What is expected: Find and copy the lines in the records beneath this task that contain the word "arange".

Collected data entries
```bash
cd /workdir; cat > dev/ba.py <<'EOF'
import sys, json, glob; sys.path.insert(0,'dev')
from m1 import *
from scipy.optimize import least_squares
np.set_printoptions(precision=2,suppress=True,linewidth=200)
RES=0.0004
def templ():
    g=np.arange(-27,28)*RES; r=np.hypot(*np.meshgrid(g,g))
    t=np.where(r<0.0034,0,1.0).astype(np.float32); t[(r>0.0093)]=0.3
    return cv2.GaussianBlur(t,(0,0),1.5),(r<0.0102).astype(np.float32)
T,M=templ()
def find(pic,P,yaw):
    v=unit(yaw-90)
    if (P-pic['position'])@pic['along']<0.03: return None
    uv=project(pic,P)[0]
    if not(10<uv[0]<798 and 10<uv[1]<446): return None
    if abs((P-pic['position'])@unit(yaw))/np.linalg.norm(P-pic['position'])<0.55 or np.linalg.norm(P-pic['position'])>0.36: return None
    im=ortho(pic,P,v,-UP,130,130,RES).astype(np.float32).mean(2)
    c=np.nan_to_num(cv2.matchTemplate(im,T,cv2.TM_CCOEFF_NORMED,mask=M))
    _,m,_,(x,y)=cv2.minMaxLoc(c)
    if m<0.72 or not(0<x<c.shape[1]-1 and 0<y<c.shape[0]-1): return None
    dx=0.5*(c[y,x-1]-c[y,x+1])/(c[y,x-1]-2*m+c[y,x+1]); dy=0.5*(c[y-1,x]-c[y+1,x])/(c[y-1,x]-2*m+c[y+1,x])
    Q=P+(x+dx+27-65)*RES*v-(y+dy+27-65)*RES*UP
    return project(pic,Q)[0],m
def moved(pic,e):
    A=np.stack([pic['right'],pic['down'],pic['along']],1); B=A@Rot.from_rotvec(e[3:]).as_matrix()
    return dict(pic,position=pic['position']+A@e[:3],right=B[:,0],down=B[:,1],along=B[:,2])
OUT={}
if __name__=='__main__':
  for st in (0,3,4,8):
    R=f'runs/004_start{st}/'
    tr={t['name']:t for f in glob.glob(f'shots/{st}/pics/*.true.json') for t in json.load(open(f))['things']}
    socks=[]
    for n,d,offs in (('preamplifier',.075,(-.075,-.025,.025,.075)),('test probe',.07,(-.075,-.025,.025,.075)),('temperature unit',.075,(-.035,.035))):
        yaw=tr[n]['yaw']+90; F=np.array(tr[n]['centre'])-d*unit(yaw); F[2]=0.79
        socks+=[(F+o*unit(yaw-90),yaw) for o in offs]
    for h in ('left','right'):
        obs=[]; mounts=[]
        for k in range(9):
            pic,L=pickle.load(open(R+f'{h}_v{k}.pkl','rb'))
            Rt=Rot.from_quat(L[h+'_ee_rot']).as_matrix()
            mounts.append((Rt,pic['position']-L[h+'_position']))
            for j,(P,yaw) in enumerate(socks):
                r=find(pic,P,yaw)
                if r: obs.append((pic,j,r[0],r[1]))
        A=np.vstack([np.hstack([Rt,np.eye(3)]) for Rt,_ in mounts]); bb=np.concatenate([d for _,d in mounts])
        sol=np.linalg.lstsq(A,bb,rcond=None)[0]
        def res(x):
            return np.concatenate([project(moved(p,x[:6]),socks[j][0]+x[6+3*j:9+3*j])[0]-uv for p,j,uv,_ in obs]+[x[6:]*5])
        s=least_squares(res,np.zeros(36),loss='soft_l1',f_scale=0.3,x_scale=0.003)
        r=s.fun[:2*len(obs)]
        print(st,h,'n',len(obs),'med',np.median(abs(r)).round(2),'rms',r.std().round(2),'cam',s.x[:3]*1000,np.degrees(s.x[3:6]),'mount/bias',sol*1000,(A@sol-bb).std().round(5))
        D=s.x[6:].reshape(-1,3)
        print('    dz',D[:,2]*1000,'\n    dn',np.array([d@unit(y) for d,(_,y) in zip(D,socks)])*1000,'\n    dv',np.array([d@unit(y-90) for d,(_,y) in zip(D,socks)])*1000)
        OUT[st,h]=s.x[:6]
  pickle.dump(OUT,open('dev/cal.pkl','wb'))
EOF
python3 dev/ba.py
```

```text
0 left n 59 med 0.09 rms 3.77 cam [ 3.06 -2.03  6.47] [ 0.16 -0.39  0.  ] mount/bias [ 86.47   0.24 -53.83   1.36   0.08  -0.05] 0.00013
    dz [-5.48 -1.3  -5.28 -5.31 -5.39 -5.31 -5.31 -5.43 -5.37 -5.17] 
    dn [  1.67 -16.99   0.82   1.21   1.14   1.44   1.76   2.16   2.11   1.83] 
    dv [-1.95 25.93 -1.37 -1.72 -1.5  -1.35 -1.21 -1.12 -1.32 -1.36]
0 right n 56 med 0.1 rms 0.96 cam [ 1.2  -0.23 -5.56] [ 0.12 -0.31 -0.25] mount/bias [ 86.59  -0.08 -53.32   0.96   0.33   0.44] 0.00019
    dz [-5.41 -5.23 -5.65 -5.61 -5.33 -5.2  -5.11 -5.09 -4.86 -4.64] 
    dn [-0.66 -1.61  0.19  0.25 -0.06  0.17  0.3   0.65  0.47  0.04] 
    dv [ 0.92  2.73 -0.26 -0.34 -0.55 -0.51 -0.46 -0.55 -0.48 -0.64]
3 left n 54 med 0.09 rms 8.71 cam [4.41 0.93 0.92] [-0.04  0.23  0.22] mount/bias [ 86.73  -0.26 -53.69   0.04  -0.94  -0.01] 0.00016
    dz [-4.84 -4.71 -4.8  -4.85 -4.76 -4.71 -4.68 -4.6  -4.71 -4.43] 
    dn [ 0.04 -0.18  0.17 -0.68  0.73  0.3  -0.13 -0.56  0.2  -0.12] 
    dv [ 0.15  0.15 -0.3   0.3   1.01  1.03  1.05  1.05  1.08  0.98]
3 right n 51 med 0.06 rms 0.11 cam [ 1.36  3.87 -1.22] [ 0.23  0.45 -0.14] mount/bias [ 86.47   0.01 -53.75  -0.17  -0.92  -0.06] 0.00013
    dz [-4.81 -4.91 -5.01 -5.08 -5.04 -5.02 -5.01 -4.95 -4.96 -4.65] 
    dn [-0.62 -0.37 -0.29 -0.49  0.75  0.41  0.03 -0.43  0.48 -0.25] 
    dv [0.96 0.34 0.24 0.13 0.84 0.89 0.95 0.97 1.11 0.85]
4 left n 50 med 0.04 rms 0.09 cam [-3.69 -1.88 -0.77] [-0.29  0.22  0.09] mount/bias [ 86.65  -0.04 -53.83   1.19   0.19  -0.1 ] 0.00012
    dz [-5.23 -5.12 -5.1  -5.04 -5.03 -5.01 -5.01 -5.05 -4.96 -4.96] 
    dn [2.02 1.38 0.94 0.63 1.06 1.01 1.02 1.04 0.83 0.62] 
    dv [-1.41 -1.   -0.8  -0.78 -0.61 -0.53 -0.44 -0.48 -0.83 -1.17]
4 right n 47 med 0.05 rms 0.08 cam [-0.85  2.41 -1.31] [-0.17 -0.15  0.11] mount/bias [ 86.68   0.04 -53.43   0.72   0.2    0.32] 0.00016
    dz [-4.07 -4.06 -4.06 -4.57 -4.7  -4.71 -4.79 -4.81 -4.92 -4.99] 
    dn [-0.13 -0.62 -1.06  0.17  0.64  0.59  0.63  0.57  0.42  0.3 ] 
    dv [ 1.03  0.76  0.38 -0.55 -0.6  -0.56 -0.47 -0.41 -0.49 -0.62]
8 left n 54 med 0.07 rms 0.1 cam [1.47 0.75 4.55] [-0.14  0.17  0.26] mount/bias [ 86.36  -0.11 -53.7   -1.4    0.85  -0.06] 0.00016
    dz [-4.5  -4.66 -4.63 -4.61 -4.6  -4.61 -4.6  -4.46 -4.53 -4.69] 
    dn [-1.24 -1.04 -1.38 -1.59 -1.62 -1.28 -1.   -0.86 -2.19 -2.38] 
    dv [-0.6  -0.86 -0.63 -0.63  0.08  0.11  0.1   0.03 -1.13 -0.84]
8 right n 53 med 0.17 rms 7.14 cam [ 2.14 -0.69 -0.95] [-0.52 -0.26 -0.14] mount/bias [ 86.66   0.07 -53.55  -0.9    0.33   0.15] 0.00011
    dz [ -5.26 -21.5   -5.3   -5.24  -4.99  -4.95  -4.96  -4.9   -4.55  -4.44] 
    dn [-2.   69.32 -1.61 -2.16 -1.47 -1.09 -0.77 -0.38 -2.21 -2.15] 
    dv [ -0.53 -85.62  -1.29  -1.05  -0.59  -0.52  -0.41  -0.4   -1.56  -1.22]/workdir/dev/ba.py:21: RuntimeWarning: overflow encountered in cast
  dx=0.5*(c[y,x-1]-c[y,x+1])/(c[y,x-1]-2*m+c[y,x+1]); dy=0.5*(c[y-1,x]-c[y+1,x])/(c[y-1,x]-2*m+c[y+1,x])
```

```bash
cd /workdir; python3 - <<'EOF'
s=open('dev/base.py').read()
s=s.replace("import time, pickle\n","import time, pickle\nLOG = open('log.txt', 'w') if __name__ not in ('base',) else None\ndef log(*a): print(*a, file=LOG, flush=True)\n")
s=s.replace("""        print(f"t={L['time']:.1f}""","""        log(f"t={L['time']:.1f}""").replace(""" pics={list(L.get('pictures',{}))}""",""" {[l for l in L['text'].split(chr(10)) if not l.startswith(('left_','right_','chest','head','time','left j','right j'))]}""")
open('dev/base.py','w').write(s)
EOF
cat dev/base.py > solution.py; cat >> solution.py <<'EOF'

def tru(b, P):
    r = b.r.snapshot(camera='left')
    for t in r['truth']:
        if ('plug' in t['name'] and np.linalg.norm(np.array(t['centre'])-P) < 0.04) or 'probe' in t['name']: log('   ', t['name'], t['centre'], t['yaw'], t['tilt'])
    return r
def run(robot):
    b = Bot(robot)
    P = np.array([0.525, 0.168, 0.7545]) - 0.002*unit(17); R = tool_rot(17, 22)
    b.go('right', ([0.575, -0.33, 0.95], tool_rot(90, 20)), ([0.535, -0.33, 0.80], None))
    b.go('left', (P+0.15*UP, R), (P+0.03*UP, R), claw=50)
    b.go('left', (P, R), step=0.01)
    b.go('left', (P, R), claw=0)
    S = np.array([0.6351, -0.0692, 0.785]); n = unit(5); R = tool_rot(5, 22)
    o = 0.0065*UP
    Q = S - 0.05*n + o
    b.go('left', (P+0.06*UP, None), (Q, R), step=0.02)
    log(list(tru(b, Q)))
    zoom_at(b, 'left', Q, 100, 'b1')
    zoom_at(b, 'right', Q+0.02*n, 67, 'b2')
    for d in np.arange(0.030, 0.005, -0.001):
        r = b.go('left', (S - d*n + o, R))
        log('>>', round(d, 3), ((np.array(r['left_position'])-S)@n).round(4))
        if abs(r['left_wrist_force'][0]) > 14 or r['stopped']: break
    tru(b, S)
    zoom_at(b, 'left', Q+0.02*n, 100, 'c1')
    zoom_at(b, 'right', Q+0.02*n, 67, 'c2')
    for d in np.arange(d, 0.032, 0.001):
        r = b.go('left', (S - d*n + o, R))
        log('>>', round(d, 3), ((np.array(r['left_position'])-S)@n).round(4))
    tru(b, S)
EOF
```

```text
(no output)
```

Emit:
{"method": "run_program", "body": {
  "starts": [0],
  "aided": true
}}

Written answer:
    g=np.arange(-27,28)*RES; r=np.hypot(*np.meshgrid(g,g))
    for d in np.arange(0.030, 0.005, -0.001):
    for d in np.arange(d, 0.032, 0.001):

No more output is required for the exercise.